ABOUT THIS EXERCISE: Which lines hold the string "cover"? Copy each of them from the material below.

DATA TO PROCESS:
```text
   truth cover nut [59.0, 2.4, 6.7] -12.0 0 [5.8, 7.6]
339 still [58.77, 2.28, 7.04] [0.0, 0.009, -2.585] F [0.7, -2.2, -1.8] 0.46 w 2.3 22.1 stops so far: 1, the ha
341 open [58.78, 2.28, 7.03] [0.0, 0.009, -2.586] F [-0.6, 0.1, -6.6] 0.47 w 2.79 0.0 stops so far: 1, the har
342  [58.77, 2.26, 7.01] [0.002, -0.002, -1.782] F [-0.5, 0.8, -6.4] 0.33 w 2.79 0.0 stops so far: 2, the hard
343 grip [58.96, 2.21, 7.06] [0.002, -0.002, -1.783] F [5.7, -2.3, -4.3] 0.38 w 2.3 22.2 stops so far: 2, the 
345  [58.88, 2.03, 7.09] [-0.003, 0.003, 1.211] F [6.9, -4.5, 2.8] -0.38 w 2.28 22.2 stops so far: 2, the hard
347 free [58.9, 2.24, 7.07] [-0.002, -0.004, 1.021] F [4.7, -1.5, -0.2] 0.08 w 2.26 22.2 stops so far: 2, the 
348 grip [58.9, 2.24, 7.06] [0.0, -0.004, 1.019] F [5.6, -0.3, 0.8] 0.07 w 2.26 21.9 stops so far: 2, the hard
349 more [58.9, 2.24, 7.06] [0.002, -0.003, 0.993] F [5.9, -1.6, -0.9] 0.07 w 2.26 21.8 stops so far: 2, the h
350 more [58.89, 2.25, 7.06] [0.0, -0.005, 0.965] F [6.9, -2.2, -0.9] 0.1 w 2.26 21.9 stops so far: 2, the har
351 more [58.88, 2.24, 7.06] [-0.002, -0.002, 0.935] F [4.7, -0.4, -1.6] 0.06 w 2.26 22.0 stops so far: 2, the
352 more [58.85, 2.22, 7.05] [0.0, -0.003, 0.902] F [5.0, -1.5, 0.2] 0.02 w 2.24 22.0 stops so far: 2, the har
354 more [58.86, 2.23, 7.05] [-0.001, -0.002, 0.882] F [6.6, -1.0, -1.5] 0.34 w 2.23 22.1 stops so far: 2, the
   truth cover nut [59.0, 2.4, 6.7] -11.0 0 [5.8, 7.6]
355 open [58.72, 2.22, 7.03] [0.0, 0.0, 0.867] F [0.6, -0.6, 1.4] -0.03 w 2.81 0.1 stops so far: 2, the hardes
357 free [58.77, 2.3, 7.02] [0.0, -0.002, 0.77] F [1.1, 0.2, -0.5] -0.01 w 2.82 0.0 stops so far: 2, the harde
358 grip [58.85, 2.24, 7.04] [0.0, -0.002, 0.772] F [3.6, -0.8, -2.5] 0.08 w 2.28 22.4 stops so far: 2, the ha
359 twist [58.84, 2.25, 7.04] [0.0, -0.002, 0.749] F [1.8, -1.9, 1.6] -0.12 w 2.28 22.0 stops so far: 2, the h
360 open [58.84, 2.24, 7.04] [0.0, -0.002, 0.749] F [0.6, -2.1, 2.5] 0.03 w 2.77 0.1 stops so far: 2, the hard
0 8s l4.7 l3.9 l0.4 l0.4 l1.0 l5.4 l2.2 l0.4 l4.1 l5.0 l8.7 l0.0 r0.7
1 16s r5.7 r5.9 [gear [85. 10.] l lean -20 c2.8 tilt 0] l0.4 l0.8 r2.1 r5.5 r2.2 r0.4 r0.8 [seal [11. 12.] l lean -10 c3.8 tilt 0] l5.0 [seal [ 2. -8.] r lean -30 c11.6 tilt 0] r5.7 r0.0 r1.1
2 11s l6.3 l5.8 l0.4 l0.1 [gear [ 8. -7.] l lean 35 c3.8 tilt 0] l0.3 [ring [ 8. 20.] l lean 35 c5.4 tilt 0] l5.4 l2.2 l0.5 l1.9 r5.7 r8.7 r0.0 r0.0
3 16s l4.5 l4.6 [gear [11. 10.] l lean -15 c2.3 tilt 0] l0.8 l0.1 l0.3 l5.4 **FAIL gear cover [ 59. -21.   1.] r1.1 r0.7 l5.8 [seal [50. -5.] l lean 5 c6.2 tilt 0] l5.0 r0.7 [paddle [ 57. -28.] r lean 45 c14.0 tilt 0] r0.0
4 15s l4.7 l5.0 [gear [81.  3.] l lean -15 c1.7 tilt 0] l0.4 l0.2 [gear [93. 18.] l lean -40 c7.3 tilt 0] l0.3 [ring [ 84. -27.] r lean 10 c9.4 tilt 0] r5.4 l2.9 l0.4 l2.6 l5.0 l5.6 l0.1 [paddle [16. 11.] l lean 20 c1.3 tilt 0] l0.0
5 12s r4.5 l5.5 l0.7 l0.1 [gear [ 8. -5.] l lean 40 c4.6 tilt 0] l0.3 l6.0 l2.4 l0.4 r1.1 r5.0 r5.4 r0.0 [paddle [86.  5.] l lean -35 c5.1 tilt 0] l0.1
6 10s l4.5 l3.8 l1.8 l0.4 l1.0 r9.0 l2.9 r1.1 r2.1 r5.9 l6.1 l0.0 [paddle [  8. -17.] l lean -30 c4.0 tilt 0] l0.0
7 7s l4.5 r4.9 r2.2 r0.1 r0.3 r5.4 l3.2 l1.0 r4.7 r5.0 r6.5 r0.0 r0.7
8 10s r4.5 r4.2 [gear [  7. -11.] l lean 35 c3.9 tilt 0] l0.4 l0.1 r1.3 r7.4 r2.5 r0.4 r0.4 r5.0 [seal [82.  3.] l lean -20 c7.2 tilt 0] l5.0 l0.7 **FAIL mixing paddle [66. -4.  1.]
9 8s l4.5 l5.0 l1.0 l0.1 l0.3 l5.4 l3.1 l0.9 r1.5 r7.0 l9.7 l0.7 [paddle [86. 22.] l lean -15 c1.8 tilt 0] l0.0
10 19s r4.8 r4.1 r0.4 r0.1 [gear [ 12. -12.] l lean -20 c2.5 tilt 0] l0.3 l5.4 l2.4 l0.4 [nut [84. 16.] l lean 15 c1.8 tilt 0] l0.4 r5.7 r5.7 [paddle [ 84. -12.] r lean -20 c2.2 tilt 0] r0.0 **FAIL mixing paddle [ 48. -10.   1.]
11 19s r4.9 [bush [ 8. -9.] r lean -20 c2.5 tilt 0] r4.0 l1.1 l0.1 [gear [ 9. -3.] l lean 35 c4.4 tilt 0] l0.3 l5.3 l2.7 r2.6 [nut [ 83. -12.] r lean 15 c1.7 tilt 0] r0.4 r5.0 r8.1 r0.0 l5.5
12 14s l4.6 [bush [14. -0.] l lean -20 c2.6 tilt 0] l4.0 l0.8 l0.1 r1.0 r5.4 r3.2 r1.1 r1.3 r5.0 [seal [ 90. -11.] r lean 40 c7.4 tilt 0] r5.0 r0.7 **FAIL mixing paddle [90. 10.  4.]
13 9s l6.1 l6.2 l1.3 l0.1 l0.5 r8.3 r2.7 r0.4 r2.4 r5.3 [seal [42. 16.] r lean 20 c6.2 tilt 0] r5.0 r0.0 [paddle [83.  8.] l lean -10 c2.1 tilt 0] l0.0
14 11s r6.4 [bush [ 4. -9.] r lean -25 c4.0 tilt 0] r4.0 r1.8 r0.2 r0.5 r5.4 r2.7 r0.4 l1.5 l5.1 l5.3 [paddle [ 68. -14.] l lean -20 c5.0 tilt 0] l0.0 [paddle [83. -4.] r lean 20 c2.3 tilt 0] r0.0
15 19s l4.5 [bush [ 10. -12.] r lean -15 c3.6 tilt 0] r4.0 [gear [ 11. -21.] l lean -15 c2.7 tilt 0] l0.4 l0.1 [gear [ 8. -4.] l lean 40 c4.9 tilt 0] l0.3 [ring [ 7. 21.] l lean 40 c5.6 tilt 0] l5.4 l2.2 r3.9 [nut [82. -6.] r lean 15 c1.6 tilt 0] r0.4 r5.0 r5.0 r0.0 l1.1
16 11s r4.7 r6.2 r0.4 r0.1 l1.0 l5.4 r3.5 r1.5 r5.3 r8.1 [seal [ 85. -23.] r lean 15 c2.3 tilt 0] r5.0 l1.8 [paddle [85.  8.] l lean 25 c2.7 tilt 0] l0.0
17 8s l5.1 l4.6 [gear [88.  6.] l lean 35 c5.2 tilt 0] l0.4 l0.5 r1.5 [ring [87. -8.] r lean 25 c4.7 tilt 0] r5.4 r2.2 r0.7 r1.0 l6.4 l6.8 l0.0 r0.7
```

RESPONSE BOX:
   truth cover nut [59.0, 2.4, 6.7] -12.0 0 [5.8, 7.6]
   truth cover nut [59.0, 2.4, 6.7] -11.0 0 [5.8, 7.6]
3 16s l4.5 l4.6 [gear [11. 10.] l lean -15 c2.3 tilt 0] l0.8 l0.1 l0.3 l5.4 **FAIL gear cover [ 59. -21.   1.] r1.1 r0.7 l5.8 [seal [50. -5.] l lean 5 c6.2 tilt 0] l5.0 r0.7 [paddle [ 57. -28.] r lean 45 c14.0 tilt 0] r0.0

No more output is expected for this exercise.